Around the start of the 20th century, Vienna (Czech Vídeň, Hungarian Bécs) was the city with the second-largest Czech population in the world (after Prague). At its peak, in 1900, out of 1,674,957 inhabitants of Vienna, 102,974 people claimed Czech or Slovak as their colloquial language. However, as Umgangssprache (everyday language) was not properly defined by the Austrian authorities, there are claims that the Czech minority numbered as high as 250,000-300,000, making Vienna a city with the second largest Czech speaking population, only after Prague. After World War I, many Czechs and other nationalities returned to their ancestral countries, resulting in a decline in the Viennese population.

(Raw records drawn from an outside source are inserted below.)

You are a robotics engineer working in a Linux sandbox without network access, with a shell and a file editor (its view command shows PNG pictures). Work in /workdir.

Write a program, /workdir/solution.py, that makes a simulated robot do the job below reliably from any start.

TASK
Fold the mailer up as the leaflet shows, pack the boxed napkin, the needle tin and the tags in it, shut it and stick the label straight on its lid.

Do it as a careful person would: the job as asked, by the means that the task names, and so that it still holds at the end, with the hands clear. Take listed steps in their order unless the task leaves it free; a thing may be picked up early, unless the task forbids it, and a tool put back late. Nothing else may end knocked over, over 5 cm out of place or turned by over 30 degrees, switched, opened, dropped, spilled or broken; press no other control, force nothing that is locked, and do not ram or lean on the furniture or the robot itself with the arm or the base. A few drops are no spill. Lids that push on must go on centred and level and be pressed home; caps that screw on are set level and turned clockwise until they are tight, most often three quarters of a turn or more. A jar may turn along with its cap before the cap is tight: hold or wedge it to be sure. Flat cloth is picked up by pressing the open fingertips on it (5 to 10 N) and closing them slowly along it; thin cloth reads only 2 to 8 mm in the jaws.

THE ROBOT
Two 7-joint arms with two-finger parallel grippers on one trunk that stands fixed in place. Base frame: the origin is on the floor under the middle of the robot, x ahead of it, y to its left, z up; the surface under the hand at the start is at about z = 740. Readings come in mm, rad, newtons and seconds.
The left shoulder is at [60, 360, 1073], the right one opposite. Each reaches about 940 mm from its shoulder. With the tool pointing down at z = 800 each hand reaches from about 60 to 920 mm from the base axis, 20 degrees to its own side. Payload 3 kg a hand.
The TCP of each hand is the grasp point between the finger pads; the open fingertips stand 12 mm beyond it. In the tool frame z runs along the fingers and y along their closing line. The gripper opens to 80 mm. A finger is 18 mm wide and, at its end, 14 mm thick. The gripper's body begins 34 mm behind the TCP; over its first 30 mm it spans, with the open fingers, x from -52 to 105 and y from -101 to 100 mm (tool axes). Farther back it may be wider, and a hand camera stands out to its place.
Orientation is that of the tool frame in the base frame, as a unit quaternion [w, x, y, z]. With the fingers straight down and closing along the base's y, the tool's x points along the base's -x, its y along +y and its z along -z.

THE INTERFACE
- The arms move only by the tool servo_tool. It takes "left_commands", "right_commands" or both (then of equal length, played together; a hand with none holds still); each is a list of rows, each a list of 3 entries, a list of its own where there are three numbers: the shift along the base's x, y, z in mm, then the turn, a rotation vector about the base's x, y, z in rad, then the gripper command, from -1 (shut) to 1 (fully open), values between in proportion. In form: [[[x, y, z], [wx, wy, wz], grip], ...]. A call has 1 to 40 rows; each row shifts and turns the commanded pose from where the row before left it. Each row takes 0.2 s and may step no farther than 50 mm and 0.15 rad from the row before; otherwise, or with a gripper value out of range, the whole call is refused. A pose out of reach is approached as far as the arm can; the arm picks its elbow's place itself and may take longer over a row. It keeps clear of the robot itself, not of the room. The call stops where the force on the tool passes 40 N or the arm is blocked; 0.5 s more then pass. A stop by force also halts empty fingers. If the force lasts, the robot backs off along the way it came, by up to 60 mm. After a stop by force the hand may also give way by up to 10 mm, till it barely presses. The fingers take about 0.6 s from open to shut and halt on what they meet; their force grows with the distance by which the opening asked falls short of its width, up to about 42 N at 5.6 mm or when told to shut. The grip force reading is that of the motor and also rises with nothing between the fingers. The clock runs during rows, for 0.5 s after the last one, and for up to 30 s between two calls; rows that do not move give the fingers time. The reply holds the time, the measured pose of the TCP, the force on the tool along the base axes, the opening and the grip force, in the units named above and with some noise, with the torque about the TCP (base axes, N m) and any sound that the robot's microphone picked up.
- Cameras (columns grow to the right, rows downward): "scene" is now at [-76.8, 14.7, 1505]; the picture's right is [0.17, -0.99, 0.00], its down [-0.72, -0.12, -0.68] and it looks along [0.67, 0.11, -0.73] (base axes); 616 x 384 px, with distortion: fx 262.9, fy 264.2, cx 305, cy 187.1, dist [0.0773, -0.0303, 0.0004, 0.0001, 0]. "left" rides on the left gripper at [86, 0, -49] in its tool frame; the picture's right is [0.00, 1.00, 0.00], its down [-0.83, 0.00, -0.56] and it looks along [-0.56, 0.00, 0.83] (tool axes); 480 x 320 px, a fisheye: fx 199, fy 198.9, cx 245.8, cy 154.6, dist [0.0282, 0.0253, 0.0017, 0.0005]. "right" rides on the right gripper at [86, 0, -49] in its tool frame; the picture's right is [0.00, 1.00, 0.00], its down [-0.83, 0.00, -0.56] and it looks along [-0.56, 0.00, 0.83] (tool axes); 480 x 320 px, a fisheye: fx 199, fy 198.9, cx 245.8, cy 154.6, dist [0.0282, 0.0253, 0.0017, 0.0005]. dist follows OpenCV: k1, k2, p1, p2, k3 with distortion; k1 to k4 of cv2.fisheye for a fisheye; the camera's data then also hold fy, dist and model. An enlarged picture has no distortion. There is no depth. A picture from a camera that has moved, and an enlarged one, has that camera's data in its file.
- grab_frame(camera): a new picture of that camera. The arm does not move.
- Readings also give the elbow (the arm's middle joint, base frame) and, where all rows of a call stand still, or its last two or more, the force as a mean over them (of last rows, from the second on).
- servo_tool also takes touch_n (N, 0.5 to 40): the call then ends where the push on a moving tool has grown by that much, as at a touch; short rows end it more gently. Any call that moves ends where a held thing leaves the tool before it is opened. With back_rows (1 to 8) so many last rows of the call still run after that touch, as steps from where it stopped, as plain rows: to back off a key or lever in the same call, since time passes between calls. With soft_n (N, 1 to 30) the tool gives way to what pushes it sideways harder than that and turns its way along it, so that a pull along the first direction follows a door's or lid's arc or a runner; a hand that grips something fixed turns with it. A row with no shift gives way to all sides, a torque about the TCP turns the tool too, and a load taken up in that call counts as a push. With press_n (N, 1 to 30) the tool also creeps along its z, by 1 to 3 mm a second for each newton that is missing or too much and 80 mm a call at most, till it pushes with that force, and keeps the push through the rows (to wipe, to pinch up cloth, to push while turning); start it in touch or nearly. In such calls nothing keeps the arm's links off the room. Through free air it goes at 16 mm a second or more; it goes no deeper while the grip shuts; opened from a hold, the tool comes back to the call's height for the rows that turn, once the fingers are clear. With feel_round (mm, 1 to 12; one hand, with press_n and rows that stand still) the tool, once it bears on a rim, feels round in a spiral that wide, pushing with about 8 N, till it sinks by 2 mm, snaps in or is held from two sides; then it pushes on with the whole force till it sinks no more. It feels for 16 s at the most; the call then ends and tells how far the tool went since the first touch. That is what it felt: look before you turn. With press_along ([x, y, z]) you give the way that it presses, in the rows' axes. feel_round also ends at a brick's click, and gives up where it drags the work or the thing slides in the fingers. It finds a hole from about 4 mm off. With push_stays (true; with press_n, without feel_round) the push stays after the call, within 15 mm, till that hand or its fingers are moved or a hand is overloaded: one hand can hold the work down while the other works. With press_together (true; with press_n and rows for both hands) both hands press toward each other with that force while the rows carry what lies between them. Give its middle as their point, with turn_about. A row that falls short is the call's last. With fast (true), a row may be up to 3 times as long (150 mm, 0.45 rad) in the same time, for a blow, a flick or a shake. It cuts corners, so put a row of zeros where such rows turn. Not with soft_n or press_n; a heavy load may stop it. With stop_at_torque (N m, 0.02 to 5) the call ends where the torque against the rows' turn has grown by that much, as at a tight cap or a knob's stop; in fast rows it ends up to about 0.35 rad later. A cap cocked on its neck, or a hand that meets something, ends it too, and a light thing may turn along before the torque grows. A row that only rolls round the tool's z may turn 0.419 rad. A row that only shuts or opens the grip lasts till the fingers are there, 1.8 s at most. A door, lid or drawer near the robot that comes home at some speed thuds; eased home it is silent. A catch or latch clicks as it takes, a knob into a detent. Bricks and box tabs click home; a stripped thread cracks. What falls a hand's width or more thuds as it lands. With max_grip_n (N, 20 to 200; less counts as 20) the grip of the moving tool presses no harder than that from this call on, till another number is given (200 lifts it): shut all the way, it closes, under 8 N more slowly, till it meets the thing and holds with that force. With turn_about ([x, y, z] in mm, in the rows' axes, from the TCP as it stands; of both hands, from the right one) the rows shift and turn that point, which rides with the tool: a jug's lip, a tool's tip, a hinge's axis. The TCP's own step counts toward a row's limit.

Czechs were among the prisoners of the Vienna-Schönbrunn subcamp of the Mauthausen concentration camp operated in the city during World War II. After the war, the Soviets used force to repatriate key workers of Czech and Hungarian origins to return to their ethnic homelands to further the Soviet bloc economy.

In 1994, the Czech Centre in Vienna was founded.

===21st century===
The number of Czech citizens in Vienna grew from 3,179 in 2013 to 4,215 in 2019. During the same period, the population born in the Czech Republic fell from 16,193 (2013) to 13,620 (2019).